For Q2/2017, revenue was sourced 91.9% from precious metals (71.2% gold, 13.9% silver and 6.8% PGM) and 82.2% from the Americas (15.8% U.S., 19.9% Canada and 46.5% Latin America).  Operating costs and expenses increased year-over-year due to the increase in the number of GEOs sold during the quarter. Oil & gas revenue increased 23.1% year-over-year, reflecting higher prices as well as the addition of the STACK and Midland portfolio of royalties.  Cash provided by operating activities was $126.5 million, an increase of 22.2% compared to Q2/2016, reflecting increased gross profits as well as positive changes in non-cash working capital.

Corporate Updates

  • 2017 Warrants:  Franco-Nevada received proceeds of C$479.1 million, or approximately $356.4 million, from the exercise of 6,388,528 common share purchase warrants in the first half of 2017.  The warrants had an exercise price of C$75.00 per warrant and were due to expire on June 16, 2017
  • Midland Oil & Gas Royalties:  Franco-Nevada reported on this $110.0 million purchase in the West Texas Permian Basin in our last quarterly update.  Following completion of title due diligence, the first part of the portfolio was acquired for $89.8 million and was closed on May 24, 2017.  The second part of the portfolio is expected to close shortly bringing the adjusted total purchase price to approximately $107 million.
  • STACK Oil & Gas Royalties: Franco-Nevada has agreed to purchase, for $27.8 million, a second package of mineral titles in the core of the STACK shale play in Oklahoma from a private company.
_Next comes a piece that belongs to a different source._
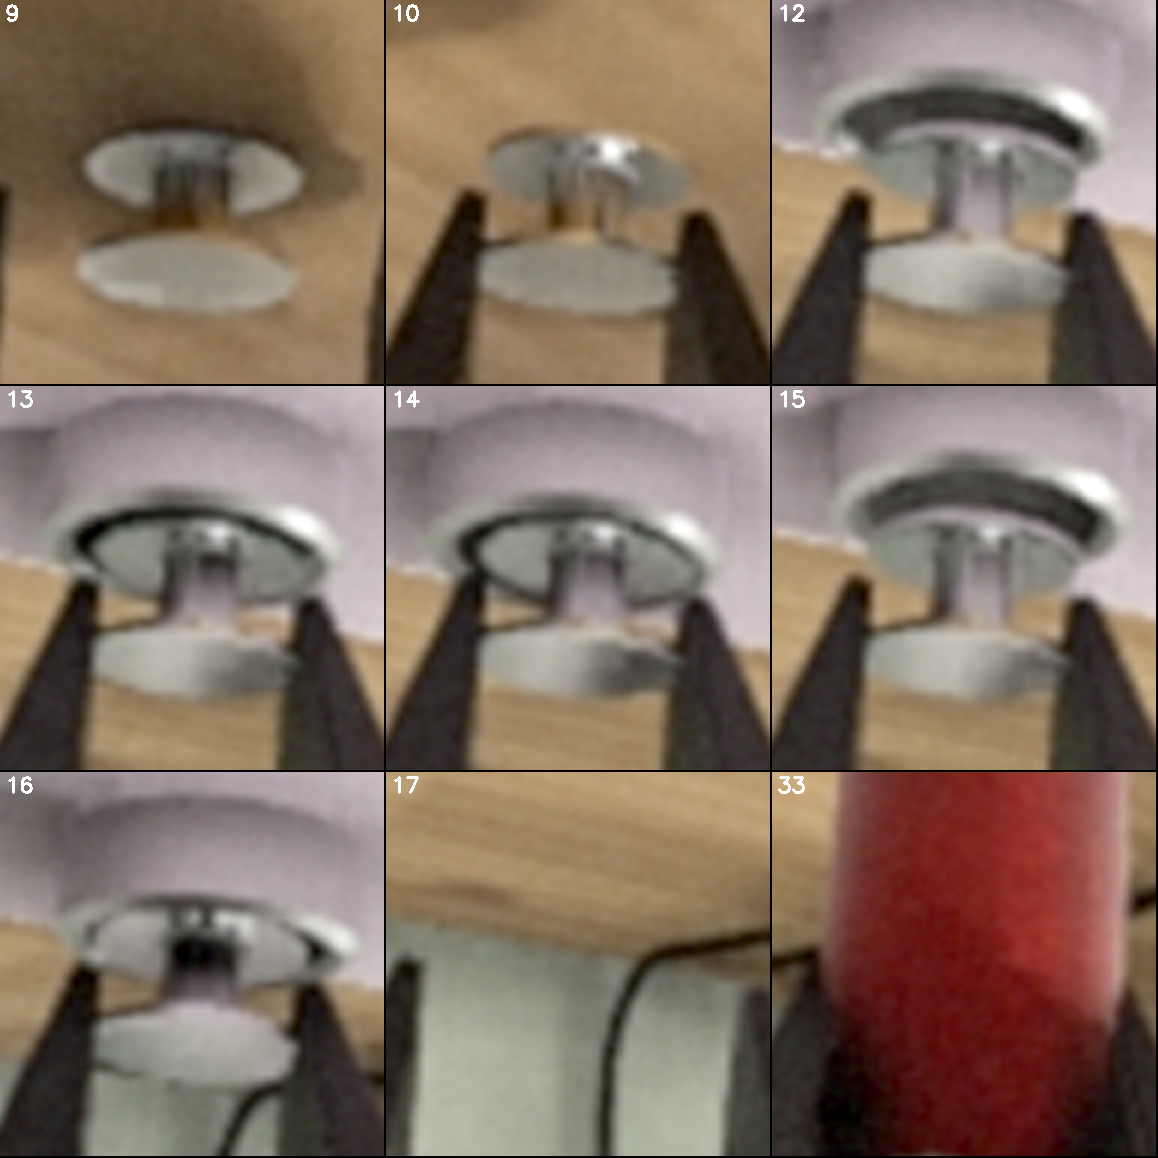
This will complement our existing position acquired in late 2016.  This transaction will have an effective date of June 1, 2017 and is expected to close in November 2017.

Q2/2017 Portfolio Updates

  • Precious Metals — U.S.:  GEOs from U.S. precious metals assets increased by 15.8% year-over-year with increases at South Arturo, Gold Quarry, Stillwater, Fire Creek/Midas and Bald Mountain more than offsetting the decrease from Goldstrike. 19,350 GEOs were received from the U.S. precious metal assets.
    • South Arturo (4-9% royalty) – This project, operated by Barrick and Premier Gold, represented an increase of 2,366 GEOs year-over-year.  Premier Gold stated that mining from the current phase has been extended into Q3/2017 and processing at Goldstrike could continue to early 2018.  A further phase of open pit mining is under detailed review for which development could begin in early 2019.  Drilling of the El Nino underground deposit is expected to begin later this year.
    • Stillwater (5% royalty) – In May, Sibanye Gold successfully acquired Stillwater Mining and is now the new operator.  Sibanye continues to advance the Blitz project which it expects to add between 270,000 and 330,000 PGM ounces of incremental production per annum by 2021.
    • Hollister (3-5% royalty) – Klondex reports that it is ramping-up mining rates at Hollister and expects to begin processing ore at the Midas mill in the second half.  An initial reserve was reported for Hollister and drilling is reported to be ongoing, notably at the Hatter Graben area.
    • Bald Mountain (0.875-5% royalty) – Kinross expects production at Bald Mountain to be higher in the second half of the year with overall 2017 production to be double that of 2016.
    • Rosemont (1.5% royalty) – Hudbay released results of a feasibility study for the Rosemont project which outlined a 19 year mine life with annual copper production over the first 10 years of 127,000 tonnes.  The final Record of Decision was received from the U.S. Forest Service in June 2017. Franco-Nevada's 1.5% royalty covers all commodities.
    • Goldstrike (2-4% royalty & 2.4-6% NPI) – Barrick is integrating the Cortez and Goldstrike mines in an effort to reduce all-in sustaining costs which would benefit the profit royalties. 
  • Precious Metals — Canada:  GEOs from Canadian precious metals assets increased by approximately 14.6% to 17,097 GEOs compared with Q2/2016, primarily from its interests in the Hemlo property and the Sudbury assets.
    • Brucejack (1.2% royalty) – Brucejack poured first gold on June 20, 2017 and declared commercial production on July 3, 2017.  Franco-Nevada's royalty begins after approximately 500,000 ounces have been produced.
    • Hemlo (3% royalty & 50% NPI) – Barrick filed a Technical Report for Hemlo outlining the life of mine plan and providing additional detail of the increased reserves previously announced.
    • Hardrock (3% royalty) – Joint venture operators Centerra Gold and Premier Gold submitted the Environmental Impact Statement / Environmental Assessment to initiate the formal environmental review process for the Hardrock project.
    • Dublin Gulch/Eagle (1.5-2% royalty)Victoria Gold has obtained a $220 million debt financing commitment for the construction of the Eagle gold project. 
    • Positive exploration news since our last quarterly update was provided by operators at Macassa (various royalties), Timmins West (2.25% royalty), Taylor (1% royalty), Canadian Malartic Odyssey project (1.5% royalty), Dublin Gulch/Eagle (1.5%-2% royalty) and on part of the Cariboo/Barkerville play (3% royalty).
  • Precious Metals — Latin America:  GEOs from Latin American precious metals assets were flat year-over-year, with 60,548 precious metal GEOs earned in Q2/2017, as increased deliveries from Candelaria were offset by decreases from Guadalupe, Antapaccay and Antamina.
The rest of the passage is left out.